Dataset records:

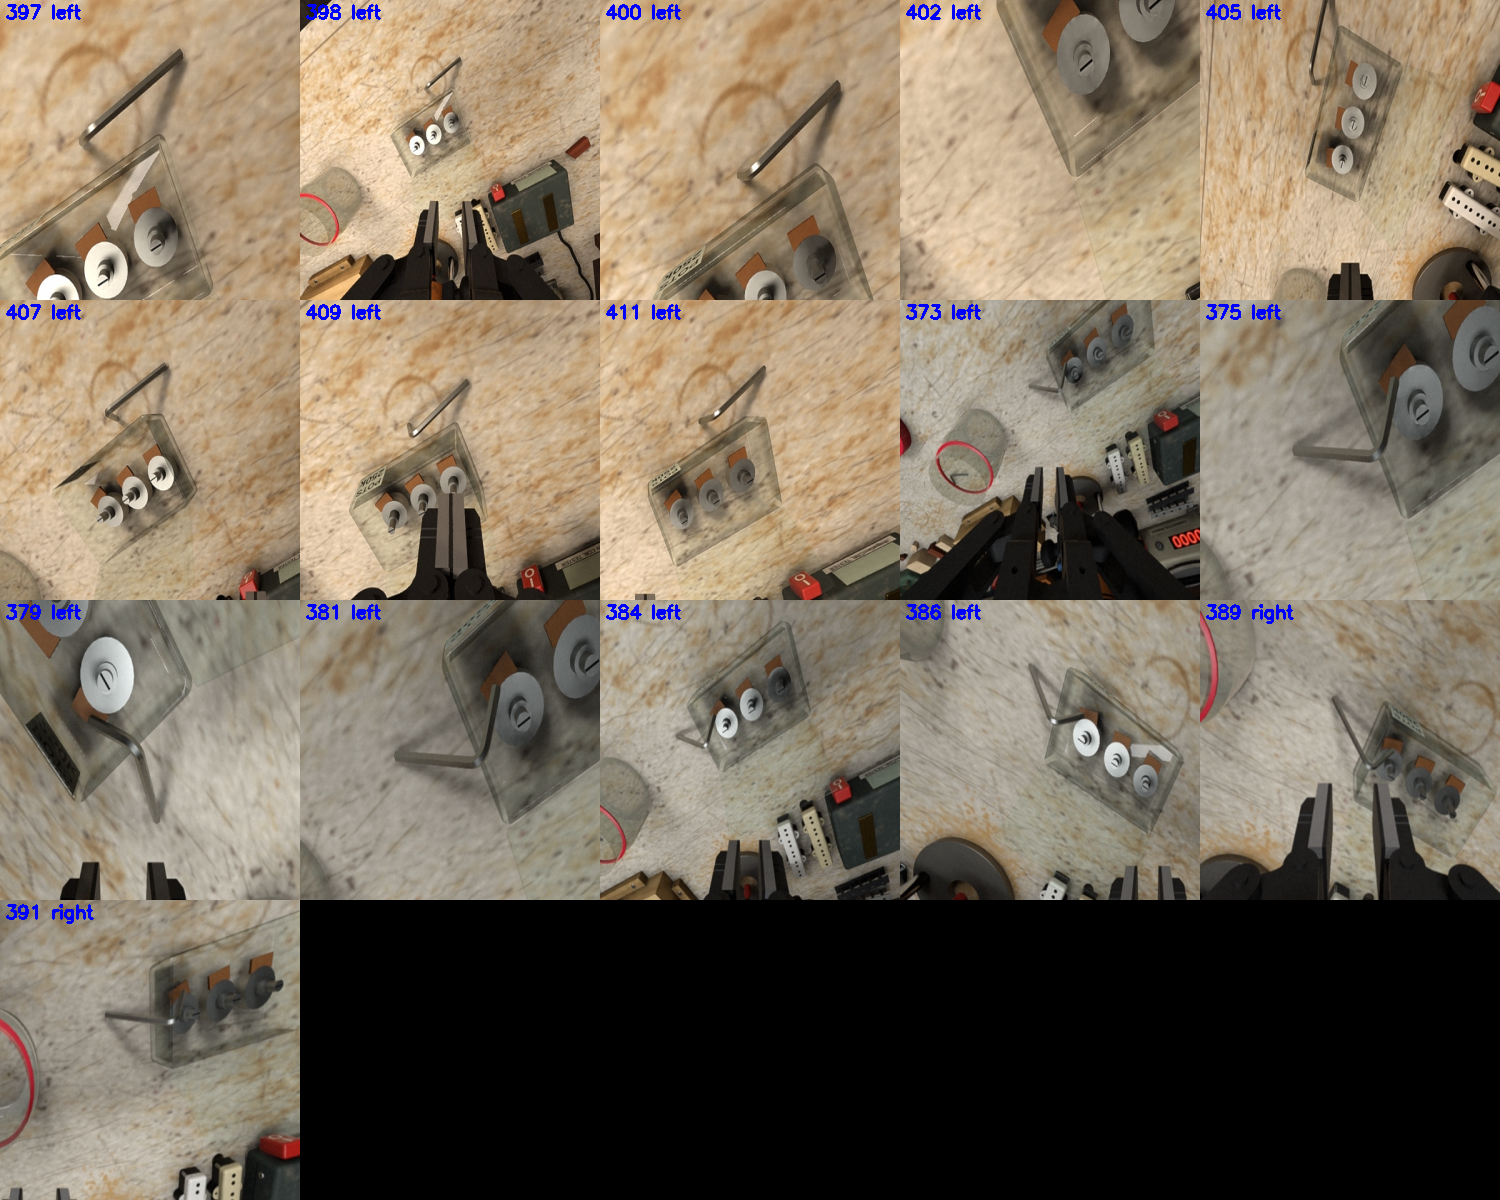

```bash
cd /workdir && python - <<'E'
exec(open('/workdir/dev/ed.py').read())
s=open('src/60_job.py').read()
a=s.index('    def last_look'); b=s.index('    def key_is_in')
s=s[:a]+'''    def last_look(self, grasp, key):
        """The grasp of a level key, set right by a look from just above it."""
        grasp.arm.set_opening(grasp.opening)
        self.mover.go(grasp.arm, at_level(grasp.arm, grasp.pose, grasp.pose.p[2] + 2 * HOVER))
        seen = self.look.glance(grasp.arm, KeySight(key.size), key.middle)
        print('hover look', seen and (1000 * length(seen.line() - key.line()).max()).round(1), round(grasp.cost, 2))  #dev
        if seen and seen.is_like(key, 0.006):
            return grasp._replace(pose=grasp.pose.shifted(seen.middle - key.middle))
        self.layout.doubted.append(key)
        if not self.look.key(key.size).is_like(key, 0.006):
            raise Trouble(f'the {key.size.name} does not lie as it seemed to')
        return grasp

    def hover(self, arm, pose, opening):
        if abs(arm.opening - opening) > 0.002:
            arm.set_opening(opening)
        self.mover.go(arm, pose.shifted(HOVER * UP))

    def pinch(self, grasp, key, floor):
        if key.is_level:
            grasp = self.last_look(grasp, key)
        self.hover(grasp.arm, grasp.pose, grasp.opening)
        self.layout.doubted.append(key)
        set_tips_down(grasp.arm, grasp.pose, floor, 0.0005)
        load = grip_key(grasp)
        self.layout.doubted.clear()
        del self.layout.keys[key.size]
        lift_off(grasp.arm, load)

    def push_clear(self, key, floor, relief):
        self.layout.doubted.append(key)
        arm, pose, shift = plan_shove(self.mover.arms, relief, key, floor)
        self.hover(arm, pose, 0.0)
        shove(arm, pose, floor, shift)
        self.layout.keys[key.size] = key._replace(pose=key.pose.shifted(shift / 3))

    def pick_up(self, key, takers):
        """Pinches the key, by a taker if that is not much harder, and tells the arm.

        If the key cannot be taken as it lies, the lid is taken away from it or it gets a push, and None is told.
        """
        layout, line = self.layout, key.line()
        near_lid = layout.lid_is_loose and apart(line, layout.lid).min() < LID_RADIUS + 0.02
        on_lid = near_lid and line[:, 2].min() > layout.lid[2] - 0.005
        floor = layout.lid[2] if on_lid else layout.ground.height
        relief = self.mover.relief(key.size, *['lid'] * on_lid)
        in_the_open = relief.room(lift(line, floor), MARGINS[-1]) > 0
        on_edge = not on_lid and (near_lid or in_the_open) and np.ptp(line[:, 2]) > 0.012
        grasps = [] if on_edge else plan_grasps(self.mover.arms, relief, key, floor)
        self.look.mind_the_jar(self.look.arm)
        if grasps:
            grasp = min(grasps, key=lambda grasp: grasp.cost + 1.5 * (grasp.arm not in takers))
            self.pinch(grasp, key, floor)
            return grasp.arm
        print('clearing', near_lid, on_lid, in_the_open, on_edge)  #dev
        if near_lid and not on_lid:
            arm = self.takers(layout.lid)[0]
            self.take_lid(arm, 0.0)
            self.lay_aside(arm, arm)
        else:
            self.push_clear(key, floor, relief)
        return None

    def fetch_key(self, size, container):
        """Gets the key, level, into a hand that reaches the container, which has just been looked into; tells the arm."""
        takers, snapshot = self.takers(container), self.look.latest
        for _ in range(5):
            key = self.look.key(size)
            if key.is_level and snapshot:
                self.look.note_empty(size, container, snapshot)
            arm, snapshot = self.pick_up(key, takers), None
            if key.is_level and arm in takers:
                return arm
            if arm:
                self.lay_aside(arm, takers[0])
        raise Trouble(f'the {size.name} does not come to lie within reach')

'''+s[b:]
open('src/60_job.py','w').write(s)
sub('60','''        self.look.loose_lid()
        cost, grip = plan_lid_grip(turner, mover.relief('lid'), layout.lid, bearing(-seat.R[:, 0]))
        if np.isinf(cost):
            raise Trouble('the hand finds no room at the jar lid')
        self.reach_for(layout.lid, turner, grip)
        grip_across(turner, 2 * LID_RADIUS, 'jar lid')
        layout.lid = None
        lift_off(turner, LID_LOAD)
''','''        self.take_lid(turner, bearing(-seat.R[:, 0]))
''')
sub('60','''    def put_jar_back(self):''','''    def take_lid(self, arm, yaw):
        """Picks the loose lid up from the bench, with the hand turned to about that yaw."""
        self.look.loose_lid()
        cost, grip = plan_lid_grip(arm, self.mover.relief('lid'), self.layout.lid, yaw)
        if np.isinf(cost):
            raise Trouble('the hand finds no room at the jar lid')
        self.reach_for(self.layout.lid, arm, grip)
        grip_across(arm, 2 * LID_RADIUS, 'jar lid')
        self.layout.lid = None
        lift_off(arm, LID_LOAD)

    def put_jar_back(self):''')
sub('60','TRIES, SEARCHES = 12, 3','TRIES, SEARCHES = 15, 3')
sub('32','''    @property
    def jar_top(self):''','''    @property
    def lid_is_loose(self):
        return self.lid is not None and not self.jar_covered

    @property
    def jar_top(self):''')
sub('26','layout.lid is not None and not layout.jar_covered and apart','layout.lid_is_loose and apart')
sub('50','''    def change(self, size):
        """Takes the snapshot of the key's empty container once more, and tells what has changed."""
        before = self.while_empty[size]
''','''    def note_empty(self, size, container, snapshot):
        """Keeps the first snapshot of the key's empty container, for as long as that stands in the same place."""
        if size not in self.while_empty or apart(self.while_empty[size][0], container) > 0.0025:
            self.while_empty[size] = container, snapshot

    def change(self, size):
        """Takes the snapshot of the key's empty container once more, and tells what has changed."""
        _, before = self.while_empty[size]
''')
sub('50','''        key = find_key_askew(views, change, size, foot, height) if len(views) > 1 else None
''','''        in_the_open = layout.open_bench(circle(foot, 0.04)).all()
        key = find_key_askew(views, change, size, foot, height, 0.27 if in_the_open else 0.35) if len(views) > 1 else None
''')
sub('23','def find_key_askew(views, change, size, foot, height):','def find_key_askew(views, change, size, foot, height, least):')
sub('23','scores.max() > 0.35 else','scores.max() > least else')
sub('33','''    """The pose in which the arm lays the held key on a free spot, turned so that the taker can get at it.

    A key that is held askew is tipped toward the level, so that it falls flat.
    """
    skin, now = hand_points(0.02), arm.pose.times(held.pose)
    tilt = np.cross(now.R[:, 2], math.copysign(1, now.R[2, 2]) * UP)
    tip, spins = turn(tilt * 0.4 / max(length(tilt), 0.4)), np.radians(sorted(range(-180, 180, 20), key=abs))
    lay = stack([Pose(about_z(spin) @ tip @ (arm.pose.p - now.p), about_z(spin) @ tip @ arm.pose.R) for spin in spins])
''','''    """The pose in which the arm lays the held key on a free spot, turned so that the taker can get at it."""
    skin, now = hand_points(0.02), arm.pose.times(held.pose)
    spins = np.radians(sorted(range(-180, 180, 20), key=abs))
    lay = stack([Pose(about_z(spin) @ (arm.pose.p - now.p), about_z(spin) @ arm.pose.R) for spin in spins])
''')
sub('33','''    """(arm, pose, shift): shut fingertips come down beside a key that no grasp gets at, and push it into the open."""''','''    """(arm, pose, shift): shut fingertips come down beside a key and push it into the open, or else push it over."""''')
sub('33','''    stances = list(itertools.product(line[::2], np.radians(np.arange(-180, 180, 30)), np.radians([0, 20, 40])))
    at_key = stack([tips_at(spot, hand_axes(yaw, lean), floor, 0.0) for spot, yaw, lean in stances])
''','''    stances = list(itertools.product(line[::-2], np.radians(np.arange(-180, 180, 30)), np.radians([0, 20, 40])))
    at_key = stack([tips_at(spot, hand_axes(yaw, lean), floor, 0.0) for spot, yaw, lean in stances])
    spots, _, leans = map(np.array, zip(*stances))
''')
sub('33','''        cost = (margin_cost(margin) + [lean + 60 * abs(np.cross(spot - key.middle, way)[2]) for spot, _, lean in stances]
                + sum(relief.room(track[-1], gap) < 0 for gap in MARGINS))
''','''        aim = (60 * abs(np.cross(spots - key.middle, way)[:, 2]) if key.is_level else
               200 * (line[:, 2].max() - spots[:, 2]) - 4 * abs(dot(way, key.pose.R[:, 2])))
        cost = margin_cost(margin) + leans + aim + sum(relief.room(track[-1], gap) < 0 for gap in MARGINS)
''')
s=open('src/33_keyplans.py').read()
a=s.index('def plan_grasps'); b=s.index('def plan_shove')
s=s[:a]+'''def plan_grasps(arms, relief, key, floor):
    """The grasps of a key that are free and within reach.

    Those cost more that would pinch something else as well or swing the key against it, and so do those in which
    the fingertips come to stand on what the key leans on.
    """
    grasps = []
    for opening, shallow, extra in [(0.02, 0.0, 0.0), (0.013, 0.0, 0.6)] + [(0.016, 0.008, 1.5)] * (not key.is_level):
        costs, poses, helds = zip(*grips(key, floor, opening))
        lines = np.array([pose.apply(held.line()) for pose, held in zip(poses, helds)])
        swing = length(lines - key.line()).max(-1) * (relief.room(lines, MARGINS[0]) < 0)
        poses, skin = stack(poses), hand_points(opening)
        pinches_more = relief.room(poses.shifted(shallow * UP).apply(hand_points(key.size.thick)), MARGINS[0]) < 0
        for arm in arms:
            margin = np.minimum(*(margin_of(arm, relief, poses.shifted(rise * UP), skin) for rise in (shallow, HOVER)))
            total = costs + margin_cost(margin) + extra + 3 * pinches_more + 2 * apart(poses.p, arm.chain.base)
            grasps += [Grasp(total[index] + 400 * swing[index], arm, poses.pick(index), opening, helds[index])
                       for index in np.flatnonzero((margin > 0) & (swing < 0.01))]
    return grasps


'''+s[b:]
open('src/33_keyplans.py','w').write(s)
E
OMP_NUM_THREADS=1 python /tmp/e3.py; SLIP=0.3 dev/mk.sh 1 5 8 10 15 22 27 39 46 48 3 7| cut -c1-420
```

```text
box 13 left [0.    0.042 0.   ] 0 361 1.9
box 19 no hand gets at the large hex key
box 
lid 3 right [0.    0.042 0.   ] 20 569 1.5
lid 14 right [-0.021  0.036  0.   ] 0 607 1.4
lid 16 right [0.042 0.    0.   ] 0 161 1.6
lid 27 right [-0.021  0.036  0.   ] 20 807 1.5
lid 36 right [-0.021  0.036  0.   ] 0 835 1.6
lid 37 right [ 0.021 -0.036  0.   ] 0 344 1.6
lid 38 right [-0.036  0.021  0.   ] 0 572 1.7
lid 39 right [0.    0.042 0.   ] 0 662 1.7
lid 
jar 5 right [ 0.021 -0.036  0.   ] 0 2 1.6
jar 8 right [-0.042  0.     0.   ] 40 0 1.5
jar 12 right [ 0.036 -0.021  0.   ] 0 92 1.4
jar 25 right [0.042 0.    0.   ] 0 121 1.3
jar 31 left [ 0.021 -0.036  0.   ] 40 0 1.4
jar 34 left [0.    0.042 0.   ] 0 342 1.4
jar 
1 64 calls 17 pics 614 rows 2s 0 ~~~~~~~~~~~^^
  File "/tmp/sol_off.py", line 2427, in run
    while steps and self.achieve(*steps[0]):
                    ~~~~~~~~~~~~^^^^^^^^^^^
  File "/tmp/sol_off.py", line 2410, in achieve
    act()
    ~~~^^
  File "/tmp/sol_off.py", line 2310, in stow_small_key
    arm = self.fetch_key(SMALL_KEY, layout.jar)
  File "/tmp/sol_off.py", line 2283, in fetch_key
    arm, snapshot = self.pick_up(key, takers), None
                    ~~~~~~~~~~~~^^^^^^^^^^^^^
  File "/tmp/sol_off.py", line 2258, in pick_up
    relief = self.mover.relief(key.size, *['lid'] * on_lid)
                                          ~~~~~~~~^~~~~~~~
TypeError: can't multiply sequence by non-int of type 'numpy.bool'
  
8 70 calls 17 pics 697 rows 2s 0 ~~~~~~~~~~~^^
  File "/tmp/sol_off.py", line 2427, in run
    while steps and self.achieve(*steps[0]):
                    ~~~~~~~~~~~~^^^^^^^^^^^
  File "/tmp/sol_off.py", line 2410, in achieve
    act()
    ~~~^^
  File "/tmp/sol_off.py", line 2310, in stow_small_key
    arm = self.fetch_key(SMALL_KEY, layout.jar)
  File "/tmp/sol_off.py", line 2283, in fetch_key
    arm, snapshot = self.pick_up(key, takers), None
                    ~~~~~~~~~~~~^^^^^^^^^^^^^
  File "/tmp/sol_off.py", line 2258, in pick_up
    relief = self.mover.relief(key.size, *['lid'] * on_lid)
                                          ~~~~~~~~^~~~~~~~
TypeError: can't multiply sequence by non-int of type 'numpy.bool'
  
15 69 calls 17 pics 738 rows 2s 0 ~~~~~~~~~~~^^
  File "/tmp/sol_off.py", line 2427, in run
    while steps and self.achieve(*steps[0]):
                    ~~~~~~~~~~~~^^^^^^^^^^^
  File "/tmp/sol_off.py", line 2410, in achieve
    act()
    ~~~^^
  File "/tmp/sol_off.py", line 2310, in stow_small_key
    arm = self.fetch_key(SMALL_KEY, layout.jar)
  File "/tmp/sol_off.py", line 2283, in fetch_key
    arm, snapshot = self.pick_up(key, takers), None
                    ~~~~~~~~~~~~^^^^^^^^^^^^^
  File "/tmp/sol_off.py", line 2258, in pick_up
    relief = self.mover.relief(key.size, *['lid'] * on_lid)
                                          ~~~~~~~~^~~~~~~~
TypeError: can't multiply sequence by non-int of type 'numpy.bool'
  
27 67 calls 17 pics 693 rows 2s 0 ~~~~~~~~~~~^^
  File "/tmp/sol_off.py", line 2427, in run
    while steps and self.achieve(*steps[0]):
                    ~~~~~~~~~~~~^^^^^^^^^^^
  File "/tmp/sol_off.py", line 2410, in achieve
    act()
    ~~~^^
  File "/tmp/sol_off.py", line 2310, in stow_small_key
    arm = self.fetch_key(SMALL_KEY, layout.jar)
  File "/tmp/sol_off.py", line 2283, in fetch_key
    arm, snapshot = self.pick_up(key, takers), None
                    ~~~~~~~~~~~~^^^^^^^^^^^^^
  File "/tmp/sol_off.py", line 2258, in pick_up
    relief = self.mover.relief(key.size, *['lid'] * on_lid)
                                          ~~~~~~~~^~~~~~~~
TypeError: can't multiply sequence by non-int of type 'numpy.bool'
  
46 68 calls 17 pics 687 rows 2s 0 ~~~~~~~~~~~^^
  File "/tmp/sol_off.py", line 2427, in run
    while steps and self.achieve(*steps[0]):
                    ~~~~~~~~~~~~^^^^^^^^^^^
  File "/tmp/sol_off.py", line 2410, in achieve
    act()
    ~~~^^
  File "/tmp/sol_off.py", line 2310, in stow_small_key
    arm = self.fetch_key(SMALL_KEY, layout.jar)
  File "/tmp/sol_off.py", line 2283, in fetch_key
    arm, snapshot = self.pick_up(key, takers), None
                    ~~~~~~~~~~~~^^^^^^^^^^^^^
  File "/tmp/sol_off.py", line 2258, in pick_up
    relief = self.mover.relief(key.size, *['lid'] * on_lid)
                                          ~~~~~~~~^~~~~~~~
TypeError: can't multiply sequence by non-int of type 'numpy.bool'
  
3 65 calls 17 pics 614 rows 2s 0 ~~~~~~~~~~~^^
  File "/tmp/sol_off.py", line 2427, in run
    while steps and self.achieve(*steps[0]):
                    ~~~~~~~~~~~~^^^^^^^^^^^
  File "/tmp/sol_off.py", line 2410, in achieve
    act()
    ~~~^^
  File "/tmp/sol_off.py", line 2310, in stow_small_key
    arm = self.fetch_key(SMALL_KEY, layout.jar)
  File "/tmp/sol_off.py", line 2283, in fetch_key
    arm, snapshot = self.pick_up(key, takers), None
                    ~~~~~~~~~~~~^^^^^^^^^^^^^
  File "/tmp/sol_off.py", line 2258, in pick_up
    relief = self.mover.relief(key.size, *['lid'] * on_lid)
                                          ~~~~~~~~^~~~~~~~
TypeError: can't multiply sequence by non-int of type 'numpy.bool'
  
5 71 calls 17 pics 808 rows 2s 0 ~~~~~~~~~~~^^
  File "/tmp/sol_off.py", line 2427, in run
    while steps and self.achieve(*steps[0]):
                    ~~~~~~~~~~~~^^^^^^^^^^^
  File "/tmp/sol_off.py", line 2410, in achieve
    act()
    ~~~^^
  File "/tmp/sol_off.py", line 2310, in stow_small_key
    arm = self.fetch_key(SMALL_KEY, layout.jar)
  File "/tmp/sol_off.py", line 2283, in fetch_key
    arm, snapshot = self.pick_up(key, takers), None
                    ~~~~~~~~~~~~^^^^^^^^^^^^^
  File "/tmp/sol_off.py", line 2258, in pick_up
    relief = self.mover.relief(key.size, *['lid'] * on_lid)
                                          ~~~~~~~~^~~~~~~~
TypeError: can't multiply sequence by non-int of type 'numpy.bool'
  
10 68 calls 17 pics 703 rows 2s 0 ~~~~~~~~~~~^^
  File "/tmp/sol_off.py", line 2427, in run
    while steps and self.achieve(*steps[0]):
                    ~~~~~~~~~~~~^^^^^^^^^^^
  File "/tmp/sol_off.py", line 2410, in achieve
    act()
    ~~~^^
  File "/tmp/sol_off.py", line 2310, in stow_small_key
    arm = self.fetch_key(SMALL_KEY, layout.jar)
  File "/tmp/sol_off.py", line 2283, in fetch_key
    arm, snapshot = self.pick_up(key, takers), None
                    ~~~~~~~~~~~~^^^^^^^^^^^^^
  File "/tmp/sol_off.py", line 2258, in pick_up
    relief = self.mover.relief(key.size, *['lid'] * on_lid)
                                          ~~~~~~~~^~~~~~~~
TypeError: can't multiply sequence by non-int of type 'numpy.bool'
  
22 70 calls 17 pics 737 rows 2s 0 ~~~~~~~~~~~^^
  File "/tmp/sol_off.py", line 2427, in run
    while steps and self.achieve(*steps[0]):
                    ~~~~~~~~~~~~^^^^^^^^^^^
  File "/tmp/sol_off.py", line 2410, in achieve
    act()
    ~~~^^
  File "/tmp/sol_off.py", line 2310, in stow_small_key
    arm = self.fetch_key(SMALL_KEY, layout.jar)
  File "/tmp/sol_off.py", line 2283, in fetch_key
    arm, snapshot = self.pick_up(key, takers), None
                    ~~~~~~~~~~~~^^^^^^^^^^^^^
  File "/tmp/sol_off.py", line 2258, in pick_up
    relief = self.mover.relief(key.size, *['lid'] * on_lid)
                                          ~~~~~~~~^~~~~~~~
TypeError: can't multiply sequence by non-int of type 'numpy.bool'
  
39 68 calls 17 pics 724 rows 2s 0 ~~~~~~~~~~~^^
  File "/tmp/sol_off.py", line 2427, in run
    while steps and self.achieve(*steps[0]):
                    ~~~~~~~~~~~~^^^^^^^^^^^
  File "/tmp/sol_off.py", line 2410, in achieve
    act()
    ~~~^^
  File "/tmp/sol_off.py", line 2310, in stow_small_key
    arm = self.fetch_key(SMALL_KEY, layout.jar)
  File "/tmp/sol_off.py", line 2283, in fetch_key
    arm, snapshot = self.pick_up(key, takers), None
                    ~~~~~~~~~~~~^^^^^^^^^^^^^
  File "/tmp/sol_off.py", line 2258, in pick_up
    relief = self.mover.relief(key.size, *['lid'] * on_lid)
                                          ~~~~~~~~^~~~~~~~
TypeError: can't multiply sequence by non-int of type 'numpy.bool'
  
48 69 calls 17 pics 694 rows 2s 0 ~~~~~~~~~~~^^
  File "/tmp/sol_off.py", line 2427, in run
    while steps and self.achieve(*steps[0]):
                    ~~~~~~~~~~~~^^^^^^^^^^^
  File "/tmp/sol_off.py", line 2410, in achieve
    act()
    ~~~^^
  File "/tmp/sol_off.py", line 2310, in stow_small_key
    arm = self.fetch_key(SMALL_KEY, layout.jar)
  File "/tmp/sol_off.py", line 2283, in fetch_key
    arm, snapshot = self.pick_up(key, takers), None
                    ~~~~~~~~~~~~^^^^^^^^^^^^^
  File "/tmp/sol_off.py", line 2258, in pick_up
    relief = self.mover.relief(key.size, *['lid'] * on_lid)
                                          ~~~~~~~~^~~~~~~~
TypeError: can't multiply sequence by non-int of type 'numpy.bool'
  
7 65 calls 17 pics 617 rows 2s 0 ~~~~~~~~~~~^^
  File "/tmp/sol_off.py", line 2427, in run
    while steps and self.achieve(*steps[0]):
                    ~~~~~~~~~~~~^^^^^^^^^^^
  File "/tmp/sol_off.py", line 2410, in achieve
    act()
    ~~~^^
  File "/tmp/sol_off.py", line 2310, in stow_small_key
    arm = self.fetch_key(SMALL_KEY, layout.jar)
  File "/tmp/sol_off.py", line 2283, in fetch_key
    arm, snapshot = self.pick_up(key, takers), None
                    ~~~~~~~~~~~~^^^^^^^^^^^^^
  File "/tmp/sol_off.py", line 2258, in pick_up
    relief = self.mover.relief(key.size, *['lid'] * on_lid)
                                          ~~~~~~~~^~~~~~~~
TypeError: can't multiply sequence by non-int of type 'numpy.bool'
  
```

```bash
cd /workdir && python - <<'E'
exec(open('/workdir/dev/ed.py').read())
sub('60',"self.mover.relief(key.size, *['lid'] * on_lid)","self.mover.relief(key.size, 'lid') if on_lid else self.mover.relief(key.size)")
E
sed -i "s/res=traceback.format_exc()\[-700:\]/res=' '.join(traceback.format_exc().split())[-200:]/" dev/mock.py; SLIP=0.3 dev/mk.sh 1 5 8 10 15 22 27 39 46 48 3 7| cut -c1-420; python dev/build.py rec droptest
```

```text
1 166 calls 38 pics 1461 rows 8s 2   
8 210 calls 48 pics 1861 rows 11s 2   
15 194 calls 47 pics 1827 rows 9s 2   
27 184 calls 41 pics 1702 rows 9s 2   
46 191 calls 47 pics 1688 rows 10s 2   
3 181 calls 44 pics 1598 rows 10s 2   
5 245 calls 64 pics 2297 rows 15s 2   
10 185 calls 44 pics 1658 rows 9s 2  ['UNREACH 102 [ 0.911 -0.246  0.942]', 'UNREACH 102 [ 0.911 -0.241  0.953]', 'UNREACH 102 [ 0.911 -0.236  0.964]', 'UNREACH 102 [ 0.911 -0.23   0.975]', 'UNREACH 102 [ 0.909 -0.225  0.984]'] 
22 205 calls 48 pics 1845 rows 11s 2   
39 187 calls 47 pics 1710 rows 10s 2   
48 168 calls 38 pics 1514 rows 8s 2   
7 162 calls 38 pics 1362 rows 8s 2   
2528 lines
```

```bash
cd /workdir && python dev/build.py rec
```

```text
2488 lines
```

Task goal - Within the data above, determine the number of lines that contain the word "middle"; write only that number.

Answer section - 4